Stiamo per l’appunto vivendo questa fase in tutte le sua forme che coinvolge e travolge anche la scienza: essa non esprime più una fiducia nel fatto che le sue leggi abbiano qualcosa a che fare con l’intellegibilità del mondo, ma è rivolta verso l’utile, l’efficiente quando non il profitto la cui verità riflette l’adesione a un modello più che alla natura stessa. E’ diventata più simulazione che osservazione e i suoi compiti sono determinati fondamentalmente da interessi esterni per cui il potere non è più determinato dal sapere, ma quest’ultimo è determinato dal potere. Ha un senso dunque, come diceva Heidegger, solo come manipolazione del mondo, ma alla fine anche dell’uomo stesso: pensiamo soltanto al ruolo che neuro scienze, neuro linguistica e psicologia sperimentale hanno avuto nell’accrescere a dismisura la capacità di fondare l’egemonia culturale neoliberista e di farci credere cose palesemente assurde, come per esempio che lasciando piena libertà di arricchimento a pochissimi tutti sarebbero stati meglio, quando invece, essendo le risorse finite, questo corrisponde alla logica dell’appropriane socialmente indebita. In questa condizione schizofrenica in cui etica e verità hanno divorziato l’unica realtà a cui fare appello è la dimensione puramente biologica, quella creaturale come si sarebbe detto un tempo, che è ormai l’assoluto facente funzione: per questo la mistificazione che che ha accompagnato la pandemia è stata così efficace da mettere solide basi per una trasformazione sociale che altrimenti non sarebbe stata possibile, anche se l’antropologia nichilista grazie alla quale potrà essere imposta è stata forgiata ormai da decenni.

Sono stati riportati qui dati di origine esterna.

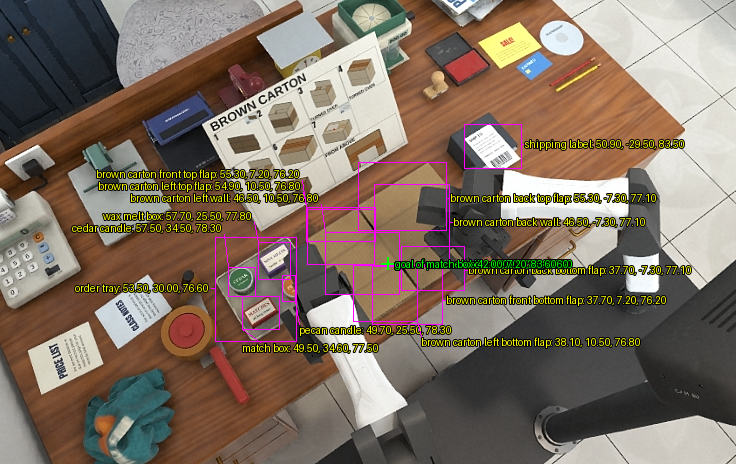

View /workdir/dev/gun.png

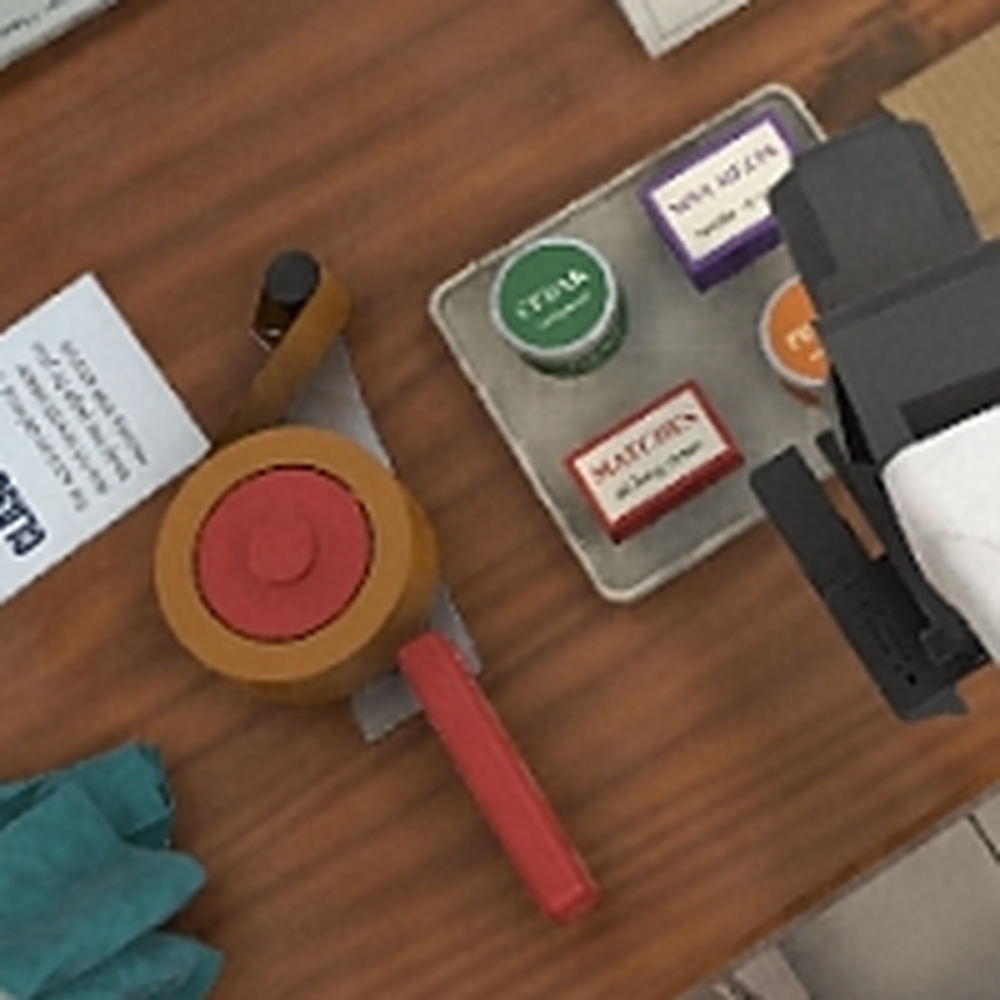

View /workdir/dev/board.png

Non ci accorgiamo che è proprio la mancanza di interrogativi collettivi e di un orizzonte comune a paralizzarci dentro un dramma costruito attorno un virus: essendo diventato l’altro una mera ipotesi a volte emotivamente minacciosa oppure conformisticamente accettata come necessariamente benevole e indispensabile ecco che adesso diventa in ogni caso un nemico se non si adegua ad assurdi rituali che non hanno nulla da invidiare alle processioni contro la peste, ancorché presentati come verità pseudo scientifiche continuamente ribaltate a seconda degli interessi del momento. Ed è questa frattura, questa maligna divisione che rende efficace il piano di sconvolgimento sociale che è in atto: lo possiamo scongiurare solo con uno sforzo culturale, non con un vaccino.